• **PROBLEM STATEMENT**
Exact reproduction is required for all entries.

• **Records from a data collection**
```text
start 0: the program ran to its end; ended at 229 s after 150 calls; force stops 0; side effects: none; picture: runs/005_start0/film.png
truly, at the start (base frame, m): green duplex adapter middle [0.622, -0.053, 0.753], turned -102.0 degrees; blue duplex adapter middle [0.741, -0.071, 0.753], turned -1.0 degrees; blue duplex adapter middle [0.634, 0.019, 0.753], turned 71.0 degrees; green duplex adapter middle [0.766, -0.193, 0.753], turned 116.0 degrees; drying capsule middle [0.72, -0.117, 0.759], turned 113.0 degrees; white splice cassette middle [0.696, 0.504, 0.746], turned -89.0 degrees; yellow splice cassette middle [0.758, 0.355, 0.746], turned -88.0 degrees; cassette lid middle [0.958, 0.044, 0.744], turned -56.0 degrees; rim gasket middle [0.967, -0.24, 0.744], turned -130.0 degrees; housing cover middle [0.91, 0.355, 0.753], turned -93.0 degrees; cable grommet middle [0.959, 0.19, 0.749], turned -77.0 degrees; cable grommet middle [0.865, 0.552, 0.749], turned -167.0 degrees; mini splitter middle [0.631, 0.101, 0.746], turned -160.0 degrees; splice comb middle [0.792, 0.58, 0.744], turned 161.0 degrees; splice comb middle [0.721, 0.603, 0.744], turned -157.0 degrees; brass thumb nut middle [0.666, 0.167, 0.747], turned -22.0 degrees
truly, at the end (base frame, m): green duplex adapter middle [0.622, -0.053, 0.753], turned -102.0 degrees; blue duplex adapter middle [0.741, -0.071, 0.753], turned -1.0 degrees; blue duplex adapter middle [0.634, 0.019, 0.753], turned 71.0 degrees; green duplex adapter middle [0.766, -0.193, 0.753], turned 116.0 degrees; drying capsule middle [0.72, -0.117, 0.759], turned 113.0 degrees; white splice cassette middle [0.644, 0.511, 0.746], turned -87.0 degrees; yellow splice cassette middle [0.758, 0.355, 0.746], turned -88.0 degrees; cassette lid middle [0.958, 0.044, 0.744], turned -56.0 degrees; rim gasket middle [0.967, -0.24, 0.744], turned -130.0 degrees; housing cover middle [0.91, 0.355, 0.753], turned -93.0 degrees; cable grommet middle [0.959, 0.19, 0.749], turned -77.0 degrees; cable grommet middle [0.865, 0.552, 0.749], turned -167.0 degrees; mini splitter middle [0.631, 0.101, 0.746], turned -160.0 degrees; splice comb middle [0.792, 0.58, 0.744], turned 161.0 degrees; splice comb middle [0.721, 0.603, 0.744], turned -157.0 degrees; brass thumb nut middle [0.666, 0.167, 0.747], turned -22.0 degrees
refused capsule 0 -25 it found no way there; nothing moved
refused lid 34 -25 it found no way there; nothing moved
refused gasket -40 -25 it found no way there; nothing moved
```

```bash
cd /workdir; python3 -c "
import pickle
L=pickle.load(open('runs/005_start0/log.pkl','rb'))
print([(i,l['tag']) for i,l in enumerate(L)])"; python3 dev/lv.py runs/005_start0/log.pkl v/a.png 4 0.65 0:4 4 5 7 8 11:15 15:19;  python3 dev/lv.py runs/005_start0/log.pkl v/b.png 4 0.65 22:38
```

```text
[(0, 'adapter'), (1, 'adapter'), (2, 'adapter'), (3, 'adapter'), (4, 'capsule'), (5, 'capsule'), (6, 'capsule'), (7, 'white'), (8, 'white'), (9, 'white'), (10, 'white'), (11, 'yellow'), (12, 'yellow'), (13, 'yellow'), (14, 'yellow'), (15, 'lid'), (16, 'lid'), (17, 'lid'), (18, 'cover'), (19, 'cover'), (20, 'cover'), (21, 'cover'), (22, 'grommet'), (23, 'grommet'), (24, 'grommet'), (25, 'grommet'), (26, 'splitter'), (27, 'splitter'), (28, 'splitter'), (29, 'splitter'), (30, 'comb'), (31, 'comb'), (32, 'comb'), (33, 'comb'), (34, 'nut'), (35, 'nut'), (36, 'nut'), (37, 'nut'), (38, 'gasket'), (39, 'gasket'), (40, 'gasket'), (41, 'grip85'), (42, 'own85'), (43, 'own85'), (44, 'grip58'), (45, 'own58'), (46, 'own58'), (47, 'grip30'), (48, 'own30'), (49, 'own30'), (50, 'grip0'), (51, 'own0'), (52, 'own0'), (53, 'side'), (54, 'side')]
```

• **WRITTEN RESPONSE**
```text
start 0: the program ran to its end; ended at 229 s after 150 calls; force stops 0; side effects: none; picture: runs/005_start0/film.png
truly, at the start (base frame, m): green duplex adapter middle [0.622, -0.053, 0.753], turned -102.0 degrees; blue duplex adapter middle [0.741, -0.071, 0.753], turned -1.0 degrees; blue duplex adapter middle [0.634, 0.019, 0.753], turned 71.0 degrees; green duplex adapter middle [0.766, -0.193, 0.753], turned 116.0 degrees; drying capsule middle [0.72, -0.117, 0.759], turned 113.0 degrees; white splice cassette middle [0.696, 0.504, 0.746], turned -89.0 degrees; yellow splice cassette middle [0.758, 0.355, 0.746], turned -88.0 degrees; cassette lid middle [0.958, 0.044, 0.744], turned -56.0 degrees; rim gasket middle [0.967, -0.24, 0.744], turned -130.0 degrees; housing cover middle [0.91, 0.355, 0.753], turned -93.0 degrees; cable grommet middle [0.959, 0.19, 0.749], turned -77.0 degrees; cable grommet middle [0.865, 0.552, 0.749], turned -167.0 degrees; mini splitter middle [0.631, 0.101, 0.746], turned -160.0 degrees; splice comb middle [0.792, 0.58, 0.744], turned 161.0 degrees; splice comb middle [0.721, 0.603, 0.744], turned -157.0 degrees; brass thumb nut middle [0.666, 0.167, 0.747], turned -22.0 degrees
truly, at the end (base frame, m): green duplex adapter middle [0.622, -0.053, 0.753], turned -102.0 degrees; blue duplex adapter middle [0.741, -0.071, 0.753], turned -1.0 degrees; blue duplex adapter middle [0.634, 0.019, 0.753], turned 71.0 degrees; green duplex adapter middle [0.766, -0.193, 0.753], turned 116.0 degrees; drying capsule middle [0.72, -0.117, 0.759], turned 113.0 degrees; white splice cassette middle [0.644, 0.511, 0.746], turned -87.0 degrees; yellow splice cassette middle [0.758, 0.355, 0.746], turned -88.0 degrees; cassette lid middle [0.958, 0.044, 0.744], turned -56.0 degrees; rim gasket middle [0.967, -0.24, 0.744], turned -130.0 degrees; housing cover middle [0.91, 0.355, 0.753], turned -93.0 degrees; cable grommet middle [0.959, 0.19, 0.749], turned -77.0 degrees; cable grommet middle [0.865, 0.552, 0.749], turned -167.0 degrees; mini splitter middle [0.631, 0.101, 0.746], turned -160.0 degrees; splice comb middle [0.792, 0.58, 0.744], turned 161.0 degrees; splice comb middle [0.721, 0.603, 0.744], turned -157.0 degrees; brass thumb nut middle [0.666, 0.167, 0.747], turned -22.0 degrees
refused capsule 0 -25 it found no way there; nothing moved
refused lid 34 -25 it found no way there; nothing moved
refused gasket -40 -25 it found no way there; nothing moved
```

```bash
cd /workdir; python3 -c "
import pickle
L=pickle.load(open('runs/005_start0/log.pkl','rb'))
print([(i,l['tag']) for i,l in enumerate(L)])"; python3 dev/lv.py runs/005_start0/log.pkl v/a.png 4 0.65 0:4 4 5 7 8 11:15 15:19;  python3 dev/lv.py runs/005_start0/log.pkl v/b.png 4 0.65 22:38
```

```text
[(0, 'adapter'), (1, 'adapter'), (2, 'adapter'), (3, 'adapter'), (4, 'capsule'), (5, 'capsule'), (6, 'capsule'), (7, 'white'), (8, 'white'), (9, 'white'), (10, 'white'), (11, 'yellow'), (12, 'yellow'), (13, 'yellow'), (14, 'yellow'), (15, 'lid'), (16, 'lid'), (17, 'lid'), (18, 'cover'), (19, 'cover'), (20, 'cover'), (21, 'cover'), (22, 'grommet'), (23, 'grommet'), (24, 'grommet'), (25, 'grommet'), (26, 'splitter'), (27, 'splitter'), (28, 'splitter'), (29, 'splitter'), (30, 'comb'), (31, 'comb'), (32, 'comb'), (33, 'comb'), (34, 'nut'), (35, 'nut'), (36, 'nut'), (37, 'nut'), (38, 'gasket'), (39, 'gasket'), (40, 'gasket'), (41, 'grip85'), (42, 'own85'), (43, 'own85'), (44, 'grip58'), (45, 'own58'), (46, 'own58'), (47, 'grip30'), (48, 'own30'), (49, 'own30'), (50, 'grip0'), (51, 'own0'), (52, 'own0'), (53, 'side'), (54, 'side')]
```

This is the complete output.